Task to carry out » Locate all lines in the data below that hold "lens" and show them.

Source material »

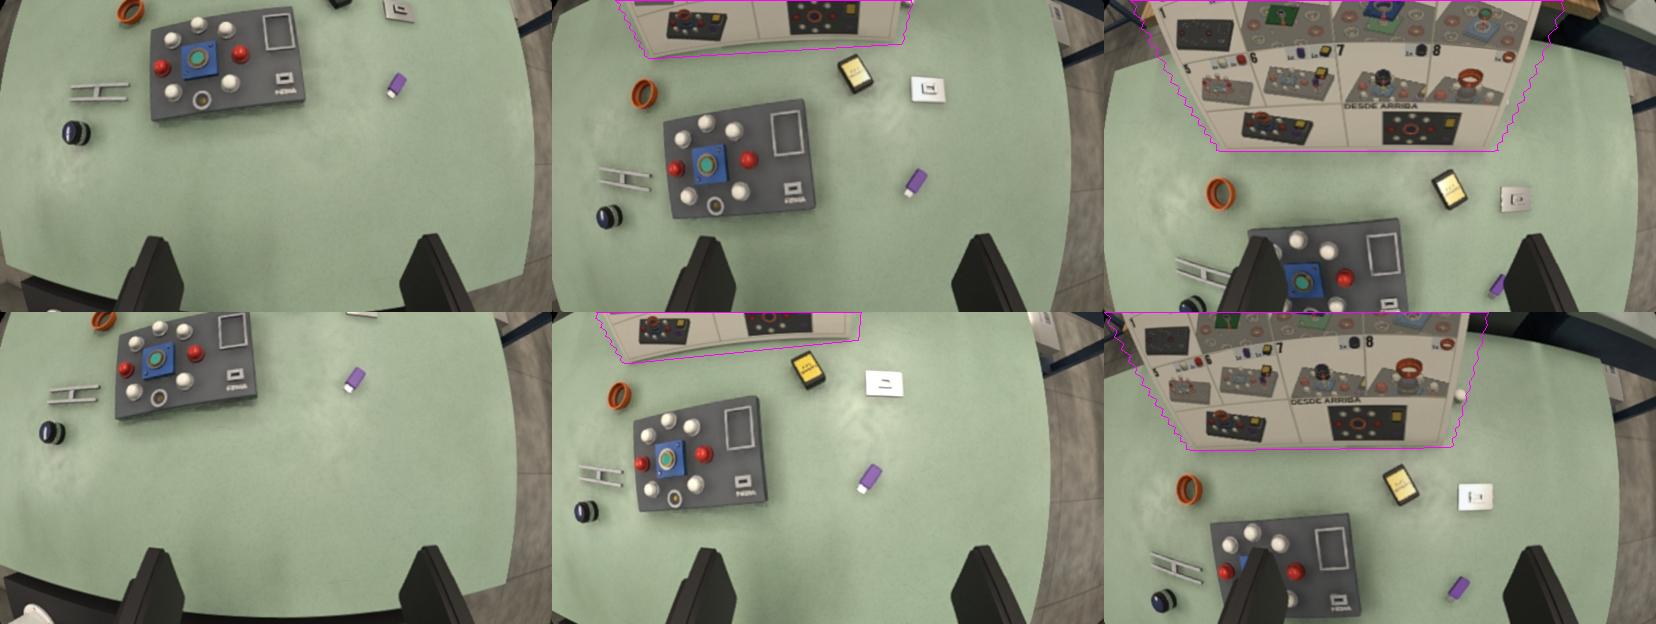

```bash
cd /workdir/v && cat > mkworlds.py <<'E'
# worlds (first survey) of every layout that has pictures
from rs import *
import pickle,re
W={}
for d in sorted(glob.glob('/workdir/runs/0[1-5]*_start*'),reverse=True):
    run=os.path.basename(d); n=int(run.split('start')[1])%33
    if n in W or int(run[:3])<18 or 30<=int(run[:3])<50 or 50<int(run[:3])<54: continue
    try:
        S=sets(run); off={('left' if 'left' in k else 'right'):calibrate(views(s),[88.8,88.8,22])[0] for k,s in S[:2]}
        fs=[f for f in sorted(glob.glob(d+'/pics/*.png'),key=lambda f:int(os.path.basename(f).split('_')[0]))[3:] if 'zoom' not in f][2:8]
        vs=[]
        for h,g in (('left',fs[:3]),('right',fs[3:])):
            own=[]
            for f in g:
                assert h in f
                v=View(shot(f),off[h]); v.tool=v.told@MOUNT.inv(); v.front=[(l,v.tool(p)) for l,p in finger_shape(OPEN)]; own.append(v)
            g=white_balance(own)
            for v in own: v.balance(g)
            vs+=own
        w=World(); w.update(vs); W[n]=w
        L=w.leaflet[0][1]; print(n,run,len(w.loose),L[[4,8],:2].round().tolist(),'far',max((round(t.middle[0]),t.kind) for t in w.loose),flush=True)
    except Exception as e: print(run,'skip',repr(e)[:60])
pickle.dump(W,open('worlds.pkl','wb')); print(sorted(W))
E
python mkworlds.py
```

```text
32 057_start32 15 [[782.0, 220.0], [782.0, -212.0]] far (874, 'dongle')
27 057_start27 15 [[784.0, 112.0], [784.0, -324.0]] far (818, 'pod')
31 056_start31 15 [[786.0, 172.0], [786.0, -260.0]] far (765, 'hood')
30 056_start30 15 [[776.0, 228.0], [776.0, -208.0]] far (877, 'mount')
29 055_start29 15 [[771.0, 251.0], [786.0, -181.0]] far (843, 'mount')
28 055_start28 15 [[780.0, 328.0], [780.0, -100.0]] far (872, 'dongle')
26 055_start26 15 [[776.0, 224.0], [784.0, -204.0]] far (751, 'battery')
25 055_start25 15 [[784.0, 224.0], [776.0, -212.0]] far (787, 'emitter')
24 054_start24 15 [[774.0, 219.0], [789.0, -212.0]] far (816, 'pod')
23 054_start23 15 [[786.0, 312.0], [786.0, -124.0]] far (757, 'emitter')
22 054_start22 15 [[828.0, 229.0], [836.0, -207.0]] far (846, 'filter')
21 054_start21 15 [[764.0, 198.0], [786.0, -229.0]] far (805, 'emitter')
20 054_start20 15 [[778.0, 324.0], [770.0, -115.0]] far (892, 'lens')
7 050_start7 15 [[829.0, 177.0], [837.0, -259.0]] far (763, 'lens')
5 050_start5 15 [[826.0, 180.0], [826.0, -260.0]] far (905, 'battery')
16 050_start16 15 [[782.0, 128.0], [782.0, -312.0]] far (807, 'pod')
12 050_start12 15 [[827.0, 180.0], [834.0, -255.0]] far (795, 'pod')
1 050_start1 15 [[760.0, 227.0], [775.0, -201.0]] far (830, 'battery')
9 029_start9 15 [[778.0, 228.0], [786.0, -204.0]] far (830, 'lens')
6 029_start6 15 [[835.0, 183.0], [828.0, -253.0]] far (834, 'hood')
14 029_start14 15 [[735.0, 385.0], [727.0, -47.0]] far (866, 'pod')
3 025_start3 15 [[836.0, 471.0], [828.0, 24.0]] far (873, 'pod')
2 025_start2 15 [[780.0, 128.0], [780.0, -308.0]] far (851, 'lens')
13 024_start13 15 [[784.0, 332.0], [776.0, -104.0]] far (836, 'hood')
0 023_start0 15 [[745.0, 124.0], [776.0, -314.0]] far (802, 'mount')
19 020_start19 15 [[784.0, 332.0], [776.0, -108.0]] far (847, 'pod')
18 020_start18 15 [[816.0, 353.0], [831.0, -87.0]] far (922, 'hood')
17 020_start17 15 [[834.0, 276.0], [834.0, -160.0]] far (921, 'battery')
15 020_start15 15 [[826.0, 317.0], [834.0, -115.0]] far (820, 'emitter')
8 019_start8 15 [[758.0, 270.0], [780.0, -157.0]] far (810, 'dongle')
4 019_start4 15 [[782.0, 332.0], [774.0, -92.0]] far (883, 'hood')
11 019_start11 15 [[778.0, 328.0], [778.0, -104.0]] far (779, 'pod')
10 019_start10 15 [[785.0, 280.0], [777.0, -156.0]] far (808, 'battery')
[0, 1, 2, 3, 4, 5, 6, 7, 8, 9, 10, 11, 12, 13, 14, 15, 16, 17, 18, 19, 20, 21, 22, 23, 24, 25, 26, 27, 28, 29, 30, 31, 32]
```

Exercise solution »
20 054_start20 15 [[778.0, 324.0], [770.0, -115.0]] far (892, 'lens')
7 050_start7 15 [[829.0, 177.0], [837.0, -259.0]] far (763, 'lens')
9 029_start9 15 [[778.0, 228.0], [786.0, -204.0]] far (830, 'lens')
2 025_start2 15 [[780.0, 128.0], [780.0, -308.0]] far (851, 'lens')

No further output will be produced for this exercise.